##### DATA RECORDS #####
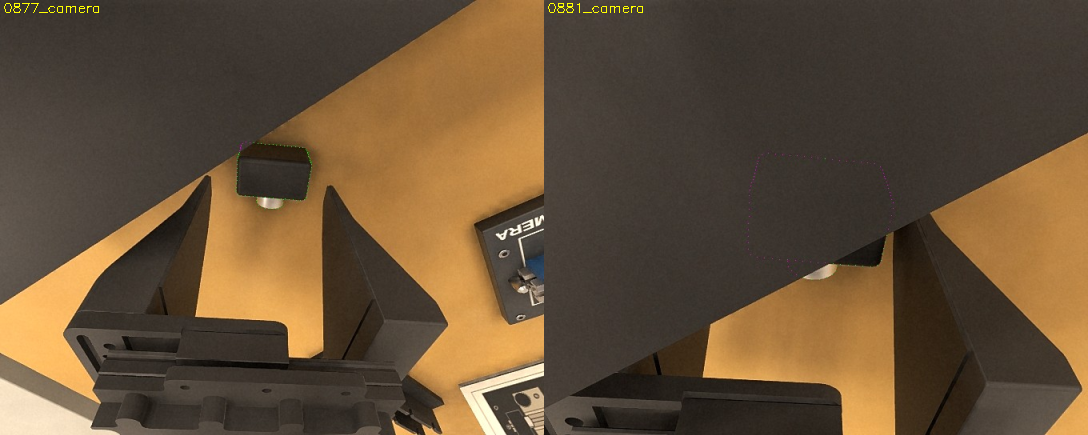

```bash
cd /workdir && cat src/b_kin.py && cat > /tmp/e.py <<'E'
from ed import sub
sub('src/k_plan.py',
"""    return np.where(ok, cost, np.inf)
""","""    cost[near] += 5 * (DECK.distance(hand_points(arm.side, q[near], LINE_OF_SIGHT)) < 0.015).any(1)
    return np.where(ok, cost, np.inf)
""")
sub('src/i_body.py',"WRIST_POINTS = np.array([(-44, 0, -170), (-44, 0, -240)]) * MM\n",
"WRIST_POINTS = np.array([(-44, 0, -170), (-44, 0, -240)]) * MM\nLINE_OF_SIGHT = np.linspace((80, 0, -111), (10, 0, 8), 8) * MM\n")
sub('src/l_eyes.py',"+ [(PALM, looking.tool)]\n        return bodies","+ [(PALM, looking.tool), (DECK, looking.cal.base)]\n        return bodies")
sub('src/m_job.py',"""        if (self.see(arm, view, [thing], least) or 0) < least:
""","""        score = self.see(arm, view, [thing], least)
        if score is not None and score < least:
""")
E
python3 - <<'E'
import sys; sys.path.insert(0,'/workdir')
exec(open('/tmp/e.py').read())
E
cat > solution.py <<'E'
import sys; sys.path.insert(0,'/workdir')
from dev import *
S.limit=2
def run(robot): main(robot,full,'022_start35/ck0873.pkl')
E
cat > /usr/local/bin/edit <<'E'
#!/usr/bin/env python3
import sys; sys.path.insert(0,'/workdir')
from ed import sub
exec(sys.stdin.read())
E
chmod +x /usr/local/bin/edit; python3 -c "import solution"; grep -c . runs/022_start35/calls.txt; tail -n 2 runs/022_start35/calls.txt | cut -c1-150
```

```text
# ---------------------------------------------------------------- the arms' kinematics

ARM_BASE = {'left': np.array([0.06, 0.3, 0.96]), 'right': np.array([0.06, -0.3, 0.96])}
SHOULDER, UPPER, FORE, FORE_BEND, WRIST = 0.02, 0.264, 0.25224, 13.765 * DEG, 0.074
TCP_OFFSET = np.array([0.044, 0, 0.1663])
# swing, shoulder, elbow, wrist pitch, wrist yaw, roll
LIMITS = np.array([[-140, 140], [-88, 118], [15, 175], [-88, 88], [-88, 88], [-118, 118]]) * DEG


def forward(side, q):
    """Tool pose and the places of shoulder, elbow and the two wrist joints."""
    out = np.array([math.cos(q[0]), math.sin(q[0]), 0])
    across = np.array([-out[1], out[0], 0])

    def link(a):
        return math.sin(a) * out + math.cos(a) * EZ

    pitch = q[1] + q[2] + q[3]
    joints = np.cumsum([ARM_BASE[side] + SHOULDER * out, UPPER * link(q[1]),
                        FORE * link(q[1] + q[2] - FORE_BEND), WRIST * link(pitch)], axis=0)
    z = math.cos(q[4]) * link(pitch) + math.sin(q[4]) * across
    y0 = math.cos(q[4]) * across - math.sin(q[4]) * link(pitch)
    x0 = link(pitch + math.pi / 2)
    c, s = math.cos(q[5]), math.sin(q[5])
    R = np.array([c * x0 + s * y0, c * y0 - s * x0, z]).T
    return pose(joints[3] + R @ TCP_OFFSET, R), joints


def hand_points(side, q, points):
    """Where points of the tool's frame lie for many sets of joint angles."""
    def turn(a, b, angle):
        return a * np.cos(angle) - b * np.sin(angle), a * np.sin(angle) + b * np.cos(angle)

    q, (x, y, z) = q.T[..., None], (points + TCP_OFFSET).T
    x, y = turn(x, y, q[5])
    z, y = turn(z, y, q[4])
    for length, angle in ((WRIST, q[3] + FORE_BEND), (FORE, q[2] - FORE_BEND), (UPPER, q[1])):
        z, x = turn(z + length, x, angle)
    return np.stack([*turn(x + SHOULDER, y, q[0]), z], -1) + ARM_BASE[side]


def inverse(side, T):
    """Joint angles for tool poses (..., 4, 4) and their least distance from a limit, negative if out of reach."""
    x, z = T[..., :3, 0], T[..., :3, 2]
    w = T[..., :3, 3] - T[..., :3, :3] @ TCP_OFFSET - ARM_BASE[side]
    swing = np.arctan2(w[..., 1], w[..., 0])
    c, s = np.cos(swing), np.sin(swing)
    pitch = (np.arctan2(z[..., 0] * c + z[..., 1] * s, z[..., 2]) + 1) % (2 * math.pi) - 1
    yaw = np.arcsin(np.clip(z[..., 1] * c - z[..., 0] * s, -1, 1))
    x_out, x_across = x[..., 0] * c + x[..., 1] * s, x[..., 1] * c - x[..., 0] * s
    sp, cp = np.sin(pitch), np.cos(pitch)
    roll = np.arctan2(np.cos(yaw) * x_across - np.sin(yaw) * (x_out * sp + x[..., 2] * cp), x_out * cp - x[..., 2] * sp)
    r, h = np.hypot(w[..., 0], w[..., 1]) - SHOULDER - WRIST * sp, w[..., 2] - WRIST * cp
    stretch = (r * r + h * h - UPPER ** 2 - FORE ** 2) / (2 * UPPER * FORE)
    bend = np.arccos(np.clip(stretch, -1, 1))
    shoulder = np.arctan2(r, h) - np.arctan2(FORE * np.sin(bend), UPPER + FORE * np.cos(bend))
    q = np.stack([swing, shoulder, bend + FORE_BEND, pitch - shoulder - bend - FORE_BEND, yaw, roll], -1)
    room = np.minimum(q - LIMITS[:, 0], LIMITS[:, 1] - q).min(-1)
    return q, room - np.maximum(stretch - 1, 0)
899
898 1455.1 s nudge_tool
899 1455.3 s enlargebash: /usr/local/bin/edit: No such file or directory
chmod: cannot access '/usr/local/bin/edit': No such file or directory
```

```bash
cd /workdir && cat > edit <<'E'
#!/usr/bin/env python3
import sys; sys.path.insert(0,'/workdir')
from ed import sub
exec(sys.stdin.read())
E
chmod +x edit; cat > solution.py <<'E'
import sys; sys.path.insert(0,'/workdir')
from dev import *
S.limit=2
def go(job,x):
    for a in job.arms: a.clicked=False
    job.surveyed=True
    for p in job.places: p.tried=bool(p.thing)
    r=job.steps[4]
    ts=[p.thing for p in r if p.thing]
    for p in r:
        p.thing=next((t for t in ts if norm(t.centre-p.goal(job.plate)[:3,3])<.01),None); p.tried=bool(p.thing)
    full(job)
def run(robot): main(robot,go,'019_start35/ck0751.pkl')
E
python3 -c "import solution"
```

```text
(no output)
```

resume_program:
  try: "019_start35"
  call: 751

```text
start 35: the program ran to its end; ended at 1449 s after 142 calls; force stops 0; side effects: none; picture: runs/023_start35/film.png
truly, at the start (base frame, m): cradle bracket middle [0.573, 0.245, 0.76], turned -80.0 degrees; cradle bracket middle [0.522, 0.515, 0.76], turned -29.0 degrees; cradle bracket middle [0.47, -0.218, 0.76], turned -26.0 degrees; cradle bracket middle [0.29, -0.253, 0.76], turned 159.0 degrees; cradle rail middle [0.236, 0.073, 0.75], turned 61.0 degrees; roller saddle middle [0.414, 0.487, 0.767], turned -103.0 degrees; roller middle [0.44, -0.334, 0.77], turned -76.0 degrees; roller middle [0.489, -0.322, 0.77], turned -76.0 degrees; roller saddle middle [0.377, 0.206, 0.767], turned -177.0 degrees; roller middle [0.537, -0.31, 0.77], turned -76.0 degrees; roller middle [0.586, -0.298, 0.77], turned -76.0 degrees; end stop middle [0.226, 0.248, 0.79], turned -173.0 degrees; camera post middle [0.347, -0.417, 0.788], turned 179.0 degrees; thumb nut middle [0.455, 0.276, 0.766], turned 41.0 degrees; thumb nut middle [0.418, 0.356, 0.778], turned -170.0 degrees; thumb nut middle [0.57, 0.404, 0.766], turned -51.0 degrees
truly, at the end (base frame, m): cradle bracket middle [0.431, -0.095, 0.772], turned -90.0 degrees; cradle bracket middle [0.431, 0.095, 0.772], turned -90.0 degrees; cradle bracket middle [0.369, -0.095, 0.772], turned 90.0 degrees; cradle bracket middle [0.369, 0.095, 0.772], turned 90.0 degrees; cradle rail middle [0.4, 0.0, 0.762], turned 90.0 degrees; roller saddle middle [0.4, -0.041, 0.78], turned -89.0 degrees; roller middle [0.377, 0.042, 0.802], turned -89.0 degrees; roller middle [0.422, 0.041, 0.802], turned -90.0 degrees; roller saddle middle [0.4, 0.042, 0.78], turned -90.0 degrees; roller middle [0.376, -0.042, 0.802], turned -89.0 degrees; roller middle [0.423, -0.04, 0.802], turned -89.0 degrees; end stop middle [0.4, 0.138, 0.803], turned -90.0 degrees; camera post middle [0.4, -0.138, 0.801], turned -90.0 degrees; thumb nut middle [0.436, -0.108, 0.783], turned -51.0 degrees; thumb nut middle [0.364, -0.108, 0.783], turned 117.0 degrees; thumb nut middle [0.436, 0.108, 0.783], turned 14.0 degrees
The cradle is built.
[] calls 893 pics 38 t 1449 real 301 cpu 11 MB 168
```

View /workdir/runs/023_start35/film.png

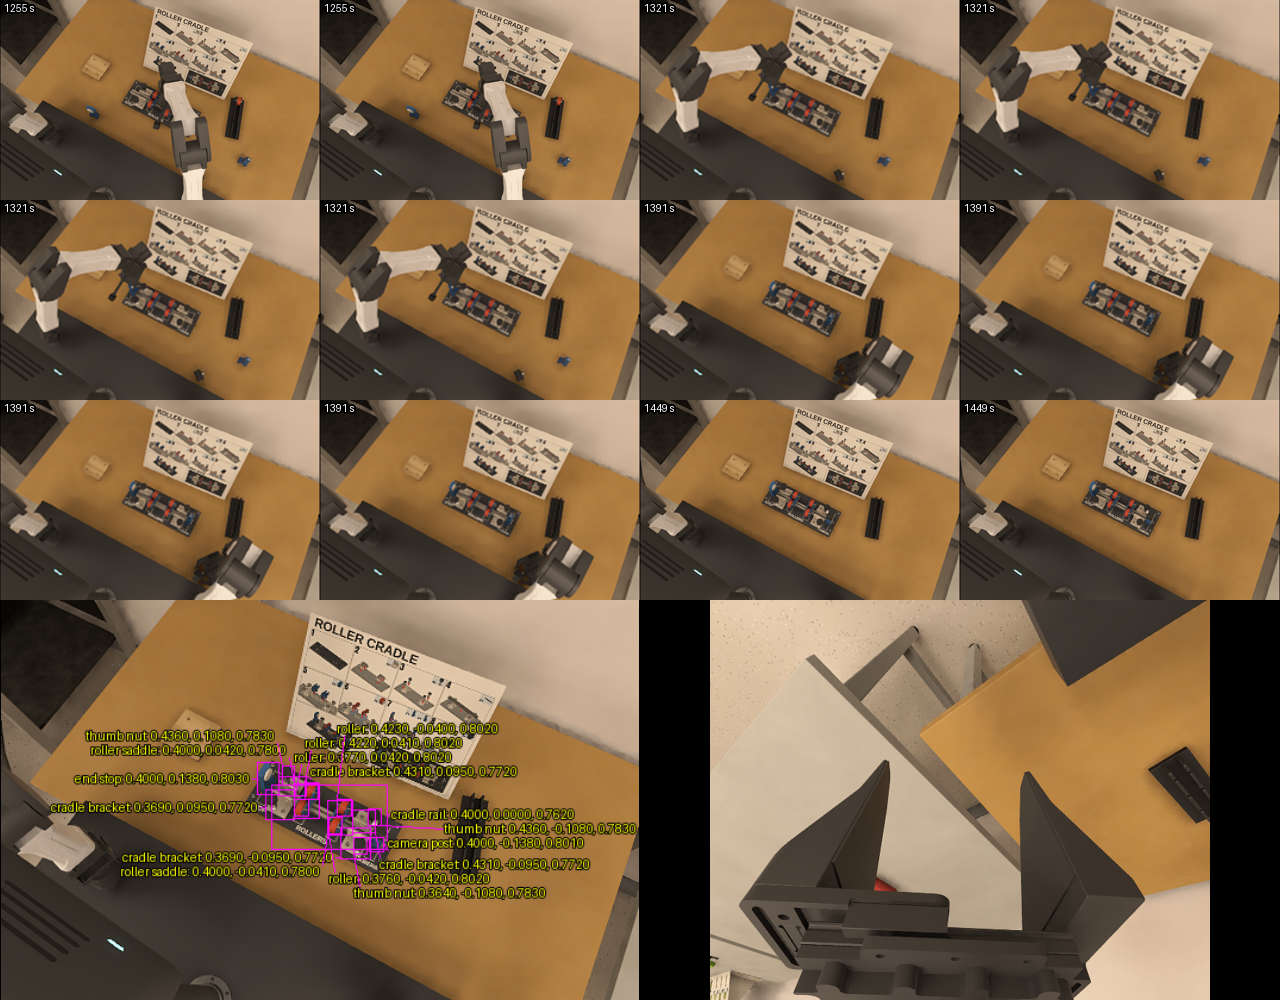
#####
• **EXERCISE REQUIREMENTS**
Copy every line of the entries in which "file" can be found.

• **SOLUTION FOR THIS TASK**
899 1455.3 s enlargebash: /usr/local/bin/edit: No such file or directory
chmod: cannot access '/usr/local/bin/edit': No such file or directory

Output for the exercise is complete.